Health insurance: if your program offers both a traditional plan and a high-deductible health plan (HDHP), compare the premiums and out-of-pocket maximums carefully. HDHPs paired with a health savings account (HSA) can be advantageous if you are generally healthy and want to build tax-advantaged savings. The HSA triple tax benefit - contributions are pre-tax, growth is tax-free, and withdrawals for qualified medical expenses are tax-free - makes it one of the most efficient savings vehicles available. If your program offers an HSA-eligible plan, contributing to the HSA is usually worth doing even on a resident salary.

Set Up Your Student Loan Repayment Before the Grace Period Ends

Federal student loans have a six-month grace period after graduation from medical school before repayment begins. For most interns, this means repayment kicks in around November or December of intern year. Do not wait until then to figure out your plan. Enroll in an income-driven repayment plan - SAVE is currently the most favorable for most borrowers - before the grace period ends to ensure your first payment is based on your resident income rather than a default standard repayment amount that could be significantly higher.

If you are pursuing PSLF, submit your first Employment Certification Form as soon as you start your program. Do not wait until later in residency. Early certification confirms your employer qualifies and begins building your documented payment count. Catching a problem with employer eligibility in intern year gives you time to address it. Catching it in year four does not.

Do not let your loans enter default or forbearance unnecessarily. Months in forbearance do not count toward PSLF and extend the time before forgiveness. Income-driven repayment with a qualifying employer is almost always the right structure for PSLF-eligible residents, even if the payment feels unnecessary at that income level.

Build Your Financial Foundation in the First Six Months

Intern year is not the time for sophisticated investing. It is the time to establish the basics. Open a checking account if you do not already have one set up to receive your residency paycheck. Open a high-yield savings account and begin building an emergency fund - aim for at least one month of expenses by the end of intern year, and two to three months by the end of residency. Automate a small transfer to the savings account each pay period so it happens without requiring a decision each month.

If your program offers any retirement match, contribute enough to capture it. A match is an immediate guaranteed return that no investment can replicate. If no match is offered, a small Roth IRA contribution is worth making during residency while your income - and tax rate - is at its lowest point in your medical career. Even $100 or $200 per month into a Roth IRA during residency adds up over a long investment horizon and locks in tax-free growth at a favorable rate.

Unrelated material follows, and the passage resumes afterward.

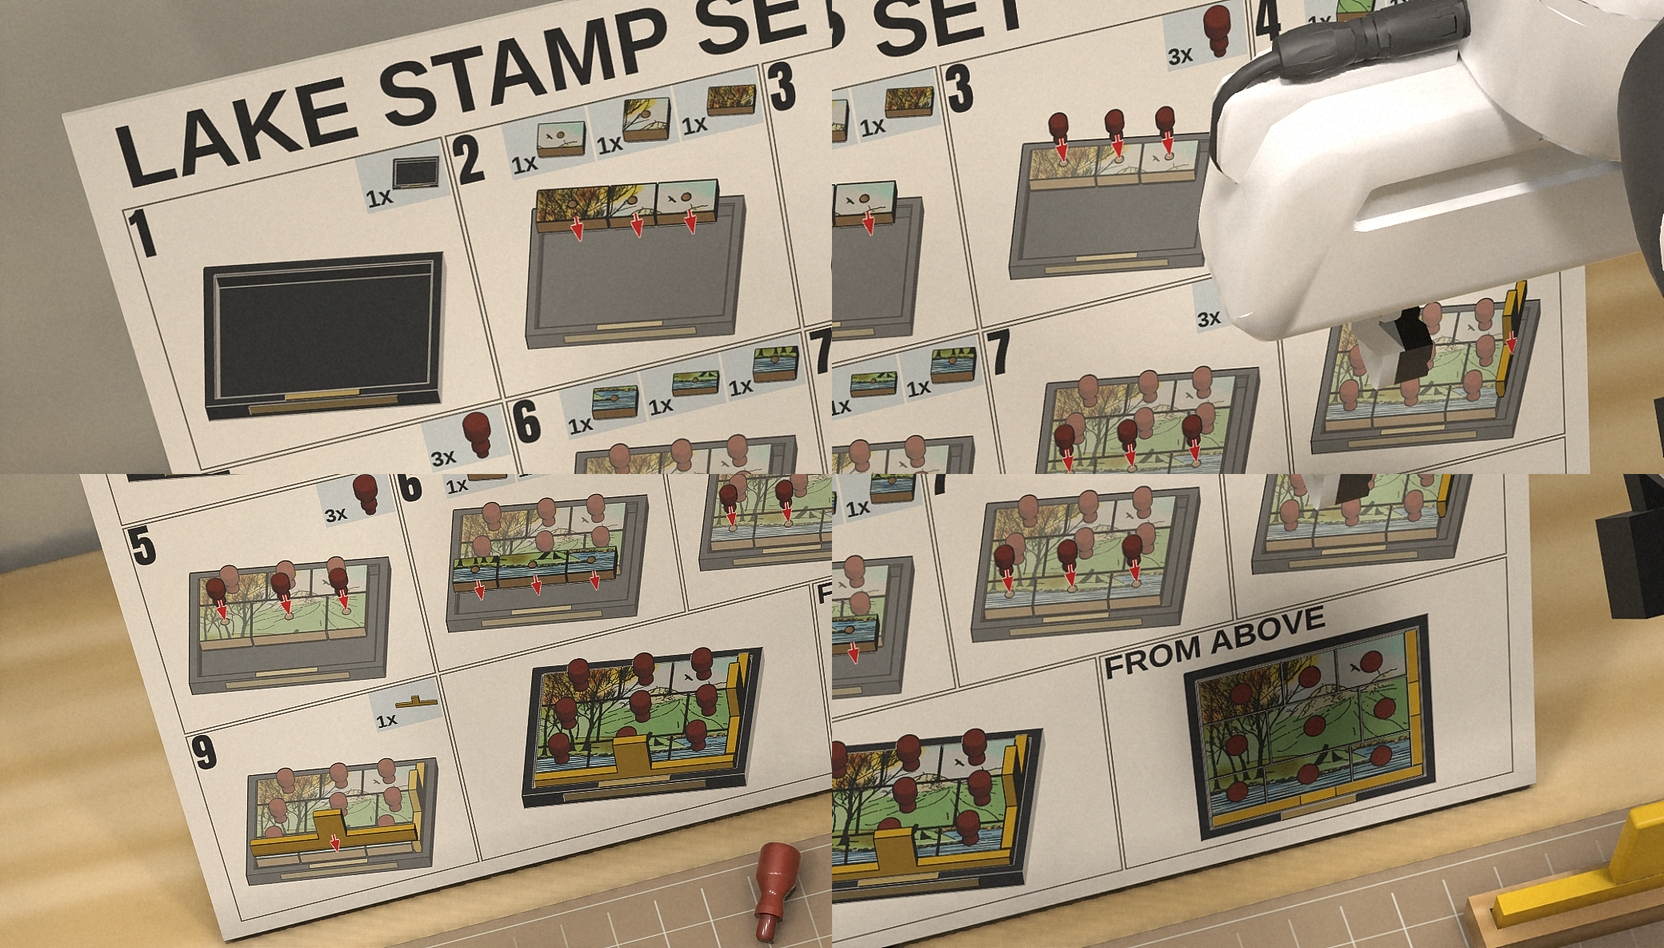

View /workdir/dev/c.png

Protect Your Income With Disability Insurance

Intern year is the right time to apply for individual disability insurance, not because the risk of disability is high in your 20s, but because your health is likely at its best and premiums are lowest when you are young. A true own-occupation disability policy purchased in intern year at a low rate stays with you for your entire career. Many insurers offer resident discounts and student loan riders that increase benefit amounts to account for loan obligations during a disability period.

Do not wait until fellowship or attending year to address this. Health changes - even minor ones that seem insignificant - can result in exclusions or higher premiums when you apply later. The cost of a policy in intern year is typically $150 to $250 per month depending on specialty and coverage level. That is a real expense on a resident salary, but the risk of going without it on a $300,000 loan balance with a career not yet fully launched is significant.